No no, not the album, I said. Or not the Beatles album. The movie.
The movie starring the Bee Gees and Peter Frampton? With the Bee Gees as the Hendersons and Peter Frampton as Billy Shears in an all-star musical of Beatles’ songs? Came out in the summer of ’78. The doc didn’t mention it at all.
That’s a real thing? she asked incredulously.
A huge bomb. I looked up some of the details. The Bee Gees were filming it in the fall of ’77—right as “How Deep Is Your Love?” was climbing the charts, and months before “Saturday Night Fever” was even released. I’d always assumed they were cast in “Pepper” because of the success of “Fever” but it was before then. It was a Robert Stigwood production, as was “Fever,” and Stigwood was their manager, so I guess that’s why. But it seems worth a mention.
And yes, I get it, you can’t put everything into a 90-minute doc. At the same time, it’s the only feature film the Bee Gees starred in, it was the music of the Beatles, whom they idolized and wanted to be, and it was supposed to be a kind of passing of the torch even if it wasn’t nearly. The release of “Pepper” also adds to the group’s late ’70s oversaturation, which led to the inevitable backlash against them. Which is so much of this story.
It is fascinating how the Bee Gees and their younger brother Andy Gibb were always being played on the radio, and then how they were never being played on the radio. But to paraphrase “All the President’s Men,” “Don’t tell me you think that all of this was the work of little Stevie Dahl.”
The doc, written by Mark Monroe (“The Cove,” “The Beatles: Eight Days a Week”) and directed by longtime producer Frank Marshall (Bogdanovich, Spielberg), implies as much.
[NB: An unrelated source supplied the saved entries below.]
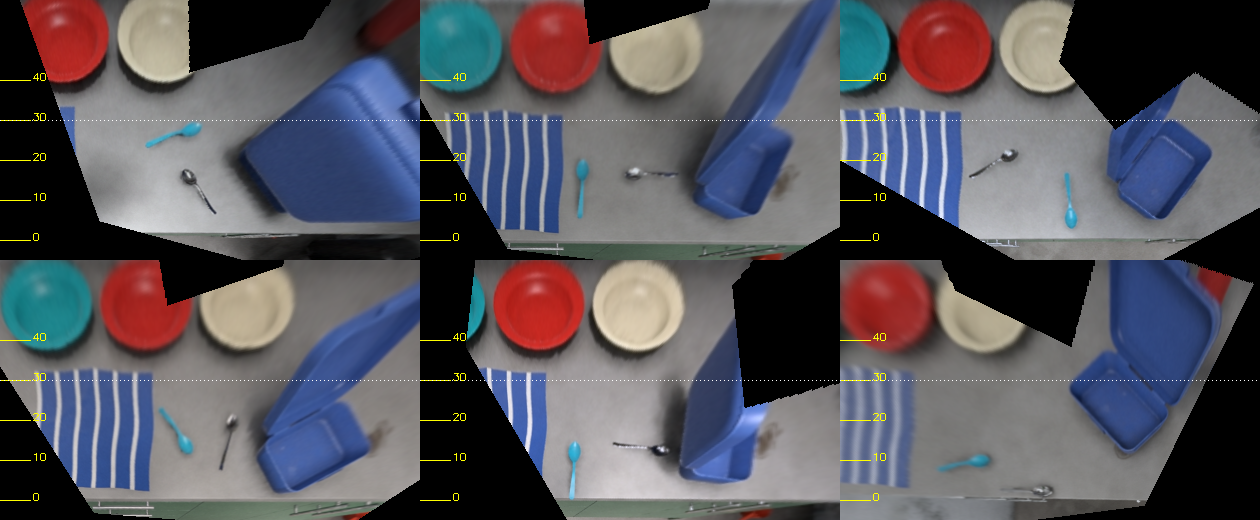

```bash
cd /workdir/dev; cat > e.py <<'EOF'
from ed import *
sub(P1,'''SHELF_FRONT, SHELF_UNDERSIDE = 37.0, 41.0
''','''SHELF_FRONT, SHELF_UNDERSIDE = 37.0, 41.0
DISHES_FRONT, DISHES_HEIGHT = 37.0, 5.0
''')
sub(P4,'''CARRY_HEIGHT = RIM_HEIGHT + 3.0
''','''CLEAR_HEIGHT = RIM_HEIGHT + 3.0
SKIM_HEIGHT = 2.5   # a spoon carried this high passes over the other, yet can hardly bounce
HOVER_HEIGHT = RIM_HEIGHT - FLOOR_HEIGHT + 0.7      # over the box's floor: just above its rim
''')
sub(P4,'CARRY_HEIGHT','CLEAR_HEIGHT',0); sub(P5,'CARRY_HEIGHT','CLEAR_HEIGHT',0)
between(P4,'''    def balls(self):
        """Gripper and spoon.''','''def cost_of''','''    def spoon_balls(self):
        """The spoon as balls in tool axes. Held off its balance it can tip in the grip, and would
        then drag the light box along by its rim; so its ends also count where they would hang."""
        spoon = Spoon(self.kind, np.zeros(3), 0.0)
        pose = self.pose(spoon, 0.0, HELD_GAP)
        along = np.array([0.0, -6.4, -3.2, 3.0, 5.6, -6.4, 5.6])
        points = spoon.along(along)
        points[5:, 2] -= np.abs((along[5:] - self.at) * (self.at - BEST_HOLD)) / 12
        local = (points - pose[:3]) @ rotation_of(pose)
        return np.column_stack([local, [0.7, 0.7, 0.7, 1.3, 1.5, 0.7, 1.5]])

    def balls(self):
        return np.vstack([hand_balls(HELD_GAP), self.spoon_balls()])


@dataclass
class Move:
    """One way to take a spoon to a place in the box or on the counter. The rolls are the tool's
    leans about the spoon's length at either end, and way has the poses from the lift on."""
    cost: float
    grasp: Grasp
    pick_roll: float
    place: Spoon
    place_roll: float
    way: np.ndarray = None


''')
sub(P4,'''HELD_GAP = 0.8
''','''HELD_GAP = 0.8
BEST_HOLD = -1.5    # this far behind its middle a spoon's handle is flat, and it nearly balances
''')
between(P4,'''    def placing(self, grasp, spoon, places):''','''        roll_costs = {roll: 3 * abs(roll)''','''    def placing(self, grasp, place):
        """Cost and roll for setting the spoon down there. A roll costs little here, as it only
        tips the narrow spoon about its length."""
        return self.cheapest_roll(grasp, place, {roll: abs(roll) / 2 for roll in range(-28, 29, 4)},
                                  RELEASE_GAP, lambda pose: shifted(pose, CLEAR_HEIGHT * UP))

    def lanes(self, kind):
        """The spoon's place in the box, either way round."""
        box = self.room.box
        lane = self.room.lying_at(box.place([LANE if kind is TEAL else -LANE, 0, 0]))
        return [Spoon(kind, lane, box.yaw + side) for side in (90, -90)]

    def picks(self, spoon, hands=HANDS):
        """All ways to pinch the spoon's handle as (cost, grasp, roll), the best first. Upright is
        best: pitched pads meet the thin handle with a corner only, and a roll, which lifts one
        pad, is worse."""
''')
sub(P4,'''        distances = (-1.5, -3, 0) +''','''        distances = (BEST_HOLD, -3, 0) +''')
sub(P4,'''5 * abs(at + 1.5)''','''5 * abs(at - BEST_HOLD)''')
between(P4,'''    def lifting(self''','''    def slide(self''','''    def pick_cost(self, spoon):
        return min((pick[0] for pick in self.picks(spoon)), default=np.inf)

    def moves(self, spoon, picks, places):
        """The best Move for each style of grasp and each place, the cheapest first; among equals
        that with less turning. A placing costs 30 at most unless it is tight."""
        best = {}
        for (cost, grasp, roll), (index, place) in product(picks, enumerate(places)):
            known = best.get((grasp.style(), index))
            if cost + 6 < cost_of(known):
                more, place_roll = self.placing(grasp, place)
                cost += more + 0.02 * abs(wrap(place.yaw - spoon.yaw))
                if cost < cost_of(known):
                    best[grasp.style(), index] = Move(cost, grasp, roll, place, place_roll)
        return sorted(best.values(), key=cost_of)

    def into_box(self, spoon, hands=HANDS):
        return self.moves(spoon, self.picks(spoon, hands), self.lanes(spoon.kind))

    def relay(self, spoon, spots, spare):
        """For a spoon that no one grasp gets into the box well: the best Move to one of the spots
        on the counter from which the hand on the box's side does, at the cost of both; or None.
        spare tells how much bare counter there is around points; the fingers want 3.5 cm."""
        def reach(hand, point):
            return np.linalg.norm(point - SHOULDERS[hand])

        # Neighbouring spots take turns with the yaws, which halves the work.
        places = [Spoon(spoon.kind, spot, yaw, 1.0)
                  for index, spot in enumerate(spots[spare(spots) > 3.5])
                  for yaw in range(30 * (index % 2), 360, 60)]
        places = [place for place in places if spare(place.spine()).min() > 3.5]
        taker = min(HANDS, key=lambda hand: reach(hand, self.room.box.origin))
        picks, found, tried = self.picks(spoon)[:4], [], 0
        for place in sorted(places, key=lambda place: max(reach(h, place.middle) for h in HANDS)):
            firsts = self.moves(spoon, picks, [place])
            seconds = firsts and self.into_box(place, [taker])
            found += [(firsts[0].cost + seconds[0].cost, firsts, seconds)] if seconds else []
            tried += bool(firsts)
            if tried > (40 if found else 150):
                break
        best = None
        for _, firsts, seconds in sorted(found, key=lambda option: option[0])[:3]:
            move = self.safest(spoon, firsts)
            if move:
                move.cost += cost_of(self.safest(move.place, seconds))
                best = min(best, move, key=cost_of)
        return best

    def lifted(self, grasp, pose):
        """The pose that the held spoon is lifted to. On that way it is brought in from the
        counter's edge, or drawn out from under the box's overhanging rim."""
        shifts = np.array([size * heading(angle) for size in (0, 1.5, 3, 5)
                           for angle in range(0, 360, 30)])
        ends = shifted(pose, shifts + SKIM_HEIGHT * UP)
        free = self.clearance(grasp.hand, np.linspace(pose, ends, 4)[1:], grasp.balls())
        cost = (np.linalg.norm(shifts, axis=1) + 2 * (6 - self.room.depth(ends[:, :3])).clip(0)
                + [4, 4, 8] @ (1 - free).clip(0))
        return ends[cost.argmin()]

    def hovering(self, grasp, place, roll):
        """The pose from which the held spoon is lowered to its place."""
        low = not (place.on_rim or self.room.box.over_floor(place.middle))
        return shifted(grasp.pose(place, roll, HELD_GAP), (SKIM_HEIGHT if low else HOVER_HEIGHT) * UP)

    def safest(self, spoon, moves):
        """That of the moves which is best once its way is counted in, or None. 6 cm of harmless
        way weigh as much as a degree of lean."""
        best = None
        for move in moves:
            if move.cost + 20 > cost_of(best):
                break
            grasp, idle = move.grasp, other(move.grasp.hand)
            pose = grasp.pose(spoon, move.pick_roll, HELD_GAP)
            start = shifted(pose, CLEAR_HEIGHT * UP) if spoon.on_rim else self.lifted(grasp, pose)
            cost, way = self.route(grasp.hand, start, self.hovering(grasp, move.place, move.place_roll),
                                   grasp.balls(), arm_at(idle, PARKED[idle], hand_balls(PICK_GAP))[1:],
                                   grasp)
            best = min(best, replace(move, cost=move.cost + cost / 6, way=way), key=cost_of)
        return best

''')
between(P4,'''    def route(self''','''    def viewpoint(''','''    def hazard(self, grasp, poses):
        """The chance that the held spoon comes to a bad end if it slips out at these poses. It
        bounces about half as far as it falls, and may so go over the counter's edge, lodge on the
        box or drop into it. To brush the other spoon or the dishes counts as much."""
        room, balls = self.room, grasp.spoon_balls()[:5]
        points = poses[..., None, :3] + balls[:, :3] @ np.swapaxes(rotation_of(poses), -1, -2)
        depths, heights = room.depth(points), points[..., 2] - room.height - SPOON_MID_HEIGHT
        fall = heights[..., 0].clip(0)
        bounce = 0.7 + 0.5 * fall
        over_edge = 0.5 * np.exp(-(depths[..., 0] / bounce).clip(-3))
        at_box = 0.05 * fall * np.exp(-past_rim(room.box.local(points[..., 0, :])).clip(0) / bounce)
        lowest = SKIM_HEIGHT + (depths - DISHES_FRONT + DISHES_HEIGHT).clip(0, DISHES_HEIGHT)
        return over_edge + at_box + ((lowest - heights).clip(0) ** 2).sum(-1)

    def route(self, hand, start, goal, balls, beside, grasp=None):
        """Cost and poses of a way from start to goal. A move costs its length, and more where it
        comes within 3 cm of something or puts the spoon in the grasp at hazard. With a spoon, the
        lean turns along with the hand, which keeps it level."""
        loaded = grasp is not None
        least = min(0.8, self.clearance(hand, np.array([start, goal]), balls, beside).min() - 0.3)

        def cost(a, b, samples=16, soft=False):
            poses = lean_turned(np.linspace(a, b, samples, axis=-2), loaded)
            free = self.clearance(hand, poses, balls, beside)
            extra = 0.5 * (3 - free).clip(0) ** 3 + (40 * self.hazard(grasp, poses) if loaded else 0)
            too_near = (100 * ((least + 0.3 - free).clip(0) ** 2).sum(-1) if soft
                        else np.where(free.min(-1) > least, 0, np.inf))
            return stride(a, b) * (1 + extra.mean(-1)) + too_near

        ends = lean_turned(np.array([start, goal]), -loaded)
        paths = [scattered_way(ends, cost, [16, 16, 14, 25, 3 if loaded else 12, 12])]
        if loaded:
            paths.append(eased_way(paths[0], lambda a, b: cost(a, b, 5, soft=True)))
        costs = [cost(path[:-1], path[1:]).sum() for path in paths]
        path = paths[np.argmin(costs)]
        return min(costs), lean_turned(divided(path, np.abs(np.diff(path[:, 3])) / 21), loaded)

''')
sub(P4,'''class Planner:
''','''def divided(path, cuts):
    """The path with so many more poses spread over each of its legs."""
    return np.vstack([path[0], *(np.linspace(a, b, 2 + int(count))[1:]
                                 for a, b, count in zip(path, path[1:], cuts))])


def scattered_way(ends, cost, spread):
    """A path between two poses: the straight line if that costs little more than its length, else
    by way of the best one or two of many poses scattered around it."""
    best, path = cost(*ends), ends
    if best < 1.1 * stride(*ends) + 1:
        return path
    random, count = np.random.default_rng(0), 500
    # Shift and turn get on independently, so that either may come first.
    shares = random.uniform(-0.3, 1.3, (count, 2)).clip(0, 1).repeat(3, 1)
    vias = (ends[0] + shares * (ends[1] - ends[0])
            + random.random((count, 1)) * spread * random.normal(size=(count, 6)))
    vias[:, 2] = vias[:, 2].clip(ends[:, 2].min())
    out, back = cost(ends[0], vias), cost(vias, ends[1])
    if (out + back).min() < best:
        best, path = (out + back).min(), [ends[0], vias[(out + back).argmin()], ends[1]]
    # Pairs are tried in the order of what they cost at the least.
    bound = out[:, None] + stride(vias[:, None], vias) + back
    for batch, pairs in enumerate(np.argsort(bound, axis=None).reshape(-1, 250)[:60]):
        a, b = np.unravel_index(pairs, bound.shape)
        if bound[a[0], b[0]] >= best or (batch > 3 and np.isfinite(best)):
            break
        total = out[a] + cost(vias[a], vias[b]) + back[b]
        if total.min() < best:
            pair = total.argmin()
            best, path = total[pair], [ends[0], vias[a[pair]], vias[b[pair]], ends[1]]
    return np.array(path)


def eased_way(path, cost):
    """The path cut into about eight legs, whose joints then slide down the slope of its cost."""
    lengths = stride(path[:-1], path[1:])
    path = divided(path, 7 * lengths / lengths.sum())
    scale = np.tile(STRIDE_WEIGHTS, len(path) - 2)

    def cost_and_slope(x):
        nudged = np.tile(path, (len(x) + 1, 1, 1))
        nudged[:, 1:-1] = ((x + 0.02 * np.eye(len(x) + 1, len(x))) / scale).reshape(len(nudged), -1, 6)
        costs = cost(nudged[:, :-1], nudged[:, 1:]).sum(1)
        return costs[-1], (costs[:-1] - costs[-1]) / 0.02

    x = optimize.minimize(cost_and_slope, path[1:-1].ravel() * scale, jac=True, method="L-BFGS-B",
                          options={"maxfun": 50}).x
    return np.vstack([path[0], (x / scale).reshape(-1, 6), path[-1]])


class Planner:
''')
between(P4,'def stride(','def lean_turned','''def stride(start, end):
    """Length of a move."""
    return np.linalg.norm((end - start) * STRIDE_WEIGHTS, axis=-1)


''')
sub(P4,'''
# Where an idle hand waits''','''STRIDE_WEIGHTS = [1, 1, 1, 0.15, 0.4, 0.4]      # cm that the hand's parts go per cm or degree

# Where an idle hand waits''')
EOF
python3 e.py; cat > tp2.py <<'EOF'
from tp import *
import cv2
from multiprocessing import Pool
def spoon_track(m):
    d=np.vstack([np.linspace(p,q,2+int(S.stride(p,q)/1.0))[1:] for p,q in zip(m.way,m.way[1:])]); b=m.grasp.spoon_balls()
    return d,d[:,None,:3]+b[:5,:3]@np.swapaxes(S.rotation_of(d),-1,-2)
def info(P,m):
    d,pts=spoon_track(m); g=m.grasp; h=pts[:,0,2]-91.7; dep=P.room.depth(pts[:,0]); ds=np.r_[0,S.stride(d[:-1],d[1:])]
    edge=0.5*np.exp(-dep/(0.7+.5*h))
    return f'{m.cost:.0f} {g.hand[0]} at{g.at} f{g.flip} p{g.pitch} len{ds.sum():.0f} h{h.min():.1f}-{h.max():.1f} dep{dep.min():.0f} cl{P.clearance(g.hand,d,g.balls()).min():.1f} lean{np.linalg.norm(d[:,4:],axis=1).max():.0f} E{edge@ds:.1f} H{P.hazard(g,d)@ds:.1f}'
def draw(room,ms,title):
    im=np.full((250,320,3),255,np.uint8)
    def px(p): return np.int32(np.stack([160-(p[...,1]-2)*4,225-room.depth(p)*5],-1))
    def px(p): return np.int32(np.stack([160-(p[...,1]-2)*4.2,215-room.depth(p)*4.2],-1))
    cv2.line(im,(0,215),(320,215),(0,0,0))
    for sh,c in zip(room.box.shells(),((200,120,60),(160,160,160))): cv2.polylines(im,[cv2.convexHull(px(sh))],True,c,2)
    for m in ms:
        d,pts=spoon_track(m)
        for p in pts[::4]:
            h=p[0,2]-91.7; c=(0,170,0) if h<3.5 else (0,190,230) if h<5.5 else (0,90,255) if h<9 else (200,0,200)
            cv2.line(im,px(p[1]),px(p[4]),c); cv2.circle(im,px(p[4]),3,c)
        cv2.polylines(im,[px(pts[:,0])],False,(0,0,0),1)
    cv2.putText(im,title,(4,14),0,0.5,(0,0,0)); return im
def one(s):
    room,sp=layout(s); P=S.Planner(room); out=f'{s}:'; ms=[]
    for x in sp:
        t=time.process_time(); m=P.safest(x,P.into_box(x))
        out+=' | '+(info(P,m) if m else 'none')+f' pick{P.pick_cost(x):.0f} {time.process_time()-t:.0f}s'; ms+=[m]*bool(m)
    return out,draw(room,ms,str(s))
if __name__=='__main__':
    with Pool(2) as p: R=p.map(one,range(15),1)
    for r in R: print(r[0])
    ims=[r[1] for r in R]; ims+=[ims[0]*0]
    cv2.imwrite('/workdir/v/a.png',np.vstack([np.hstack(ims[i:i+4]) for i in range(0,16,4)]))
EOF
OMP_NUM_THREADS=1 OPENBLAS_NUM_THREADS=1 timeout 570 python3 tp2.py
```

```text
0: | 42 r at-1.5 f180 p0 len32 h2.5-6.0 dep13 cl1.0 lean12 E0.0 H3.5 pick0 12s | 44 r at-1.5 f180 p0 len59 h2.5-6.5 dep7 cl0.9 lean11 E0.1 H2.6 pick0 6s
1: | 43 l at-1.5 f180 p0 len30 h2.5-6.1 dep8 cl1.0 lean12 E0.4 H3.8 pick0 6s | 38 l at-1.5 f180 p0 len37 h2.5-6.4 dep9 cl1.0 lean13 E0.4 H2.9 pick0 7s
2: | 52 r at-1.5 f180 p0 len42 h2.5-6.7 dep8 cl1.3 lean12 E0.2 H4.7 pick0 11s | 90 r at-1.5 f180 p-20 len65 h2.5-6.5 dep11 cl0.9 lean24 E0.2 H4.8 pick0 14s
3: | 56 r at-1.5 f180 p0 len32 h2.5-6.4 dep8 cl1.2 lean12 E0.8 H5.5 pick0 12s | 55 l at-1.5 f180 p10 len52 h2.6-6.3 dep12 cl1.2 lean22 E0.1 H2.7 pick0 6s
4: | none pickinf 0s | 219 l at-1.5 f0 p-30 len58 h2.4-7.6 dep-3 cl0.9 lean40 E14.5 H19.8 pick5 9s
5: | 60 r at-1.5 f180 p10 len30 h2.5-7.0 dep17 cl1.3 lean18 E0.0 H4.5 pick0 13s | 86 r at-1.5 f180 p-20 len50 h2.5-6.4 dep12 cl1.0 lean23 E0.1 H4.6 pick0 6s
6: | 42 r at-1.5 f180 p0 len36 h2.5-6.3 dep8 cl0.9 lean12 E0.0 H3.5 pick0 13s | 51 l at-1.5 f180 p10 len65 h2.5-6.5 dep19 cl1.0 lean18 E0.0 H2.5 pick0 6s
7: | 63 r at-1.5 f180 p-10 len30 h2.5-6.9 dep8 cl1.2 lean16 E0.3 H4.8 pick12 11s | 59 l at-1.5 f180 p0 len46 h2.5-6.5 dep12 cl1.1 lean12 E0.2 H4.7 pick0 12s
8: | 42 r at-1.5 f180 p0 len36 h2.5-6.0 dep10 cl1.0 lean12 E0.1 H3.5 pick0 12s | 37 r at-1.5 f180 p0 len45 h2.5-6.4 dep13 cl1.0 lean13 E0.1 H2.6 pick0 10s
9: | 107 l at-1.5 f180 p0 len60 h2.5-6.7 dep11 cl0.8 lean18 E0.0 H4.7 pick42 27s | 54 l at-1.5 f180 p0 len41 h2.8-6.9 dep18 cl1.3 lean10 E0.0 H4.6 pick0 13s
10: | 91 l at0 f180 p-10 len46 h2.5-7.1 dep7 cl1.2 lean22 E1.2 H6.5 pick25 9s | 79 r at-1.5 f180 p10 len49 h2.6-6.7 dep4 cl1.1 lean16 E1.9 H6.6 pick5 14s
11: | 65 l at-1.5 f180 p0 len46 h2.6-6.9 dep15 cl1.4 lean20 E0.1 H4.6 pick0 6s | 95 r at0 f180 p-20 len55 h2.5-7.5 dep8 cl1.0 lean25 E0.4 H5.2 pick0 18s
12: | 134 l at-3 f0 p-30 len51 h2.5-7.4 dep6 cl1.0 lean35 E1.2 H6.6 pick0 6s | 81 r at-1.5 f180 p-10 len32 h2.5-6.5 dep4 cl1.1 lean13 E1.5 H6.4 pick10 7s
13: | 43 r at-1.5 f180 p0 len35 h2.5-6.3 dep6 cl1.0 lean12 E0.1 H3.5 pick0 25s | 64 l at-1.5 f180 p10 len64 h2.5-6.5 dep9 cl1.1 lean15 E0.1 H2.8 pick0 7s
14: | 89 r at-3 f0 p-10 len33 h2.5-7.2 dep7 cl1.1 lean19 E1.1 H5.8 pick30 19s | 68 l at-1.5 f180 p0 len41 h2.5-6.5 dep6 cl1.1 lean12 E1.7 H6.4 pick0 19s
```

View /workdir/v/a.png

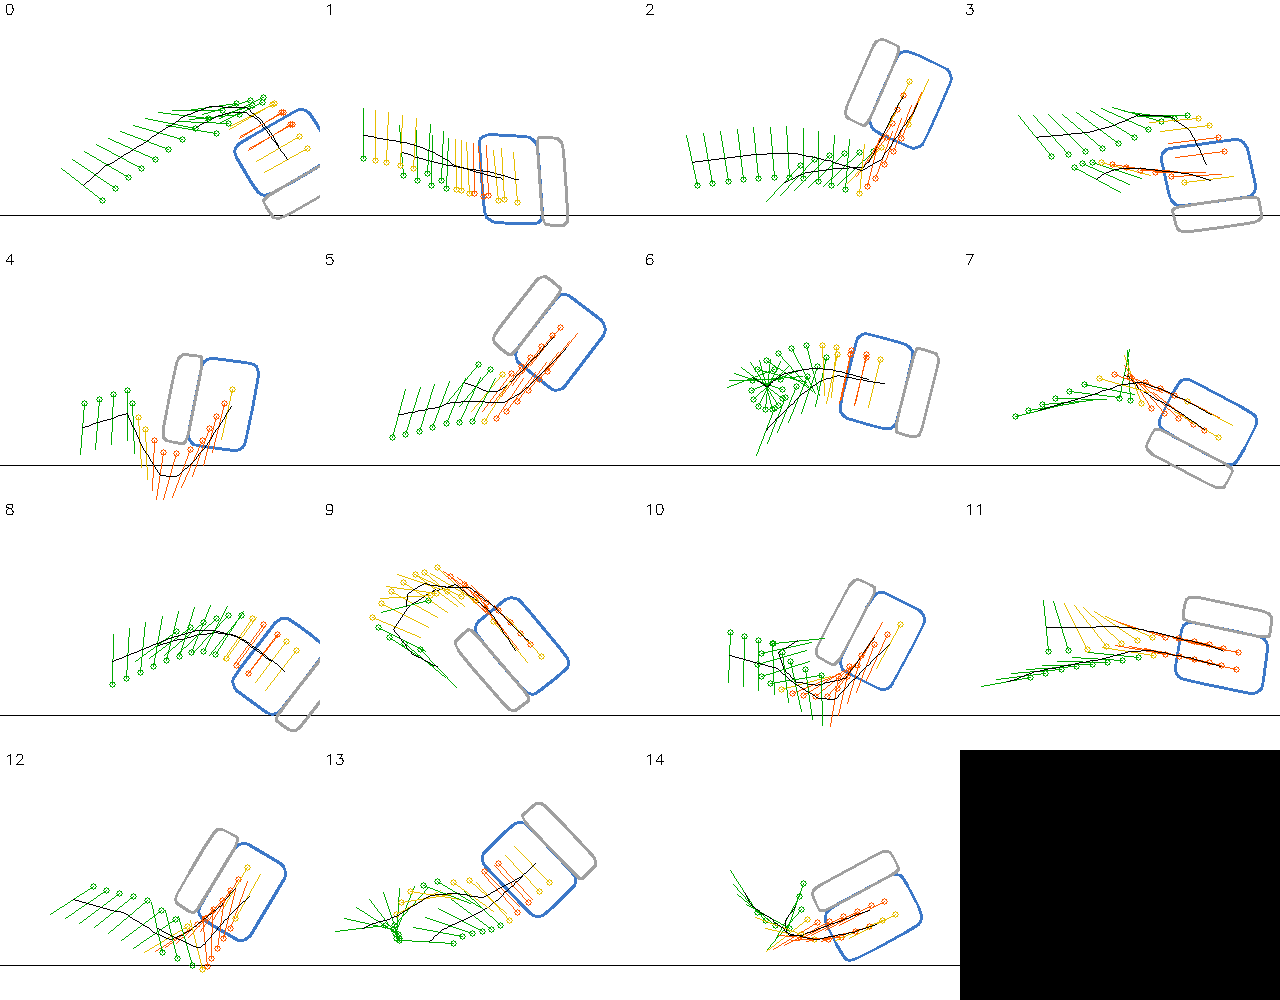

We get a great juxtaposition of the Bee Gees playing to sold-out stadiums in the summer of ’79, safe in their bubble, while over in Chicago, Dahl, a tubby, white radio shock jock in army helmet, organized Disco Demolition Night at Comiskey Park: a White Sox twi-night double-header would cost just 99 cents if you brought a disco record that would get blown up at second base in-between games. It was a fiasco, led to a riot, and the White Sox had to forfeit the second game. A Black usher who was there says he pointed out that a lot of the records being added to the pile weren’t disco at all but R&B—Isaac Hayes and Stevie Wonder albums are shown—adding to the idea that the disco backlash was racist and homophobic in nature. Maybe. Or maybe these stupid white kids grabbed what they could to get into the park. (BTW: Did anyone really destroy “Songs in the Key of Life” for a ChiSox game? Talk about your dumbshit moves.)
There are other cultural touchstones the filmmakers could’ve added besides Dahl. This is a longshot, but I was hoping they’d quote the stream-of consciousness, cultural flotsam thoughts of middle-aged Toyota dealer Harry “Rabbit” Angstrom in “Rabbit Is Rich,” John Updike’s Pulitzer Prize-winning novel, published in 1981. It's the summer of 1979, Rabbit is driving around in his red metallic Toyota Corona and listening to the radio:
The disco music shifts to the Bee Gees, white men who have done this wonderful thing of making themselves sound like black women. “Stayin’ Alive” comes on with all that amplified throbbleo and a strange nasal whining underneath: the John Travolta theme song. Rabbit still thinks of him as one of the Sweathogs from Mr. Kotter’s class but for a while back there last summer the U.S.A. was one hundred percent his, every twat under 15 wanting to be humped by a former Sweathog in the back seat of a car parked in Brooklyn.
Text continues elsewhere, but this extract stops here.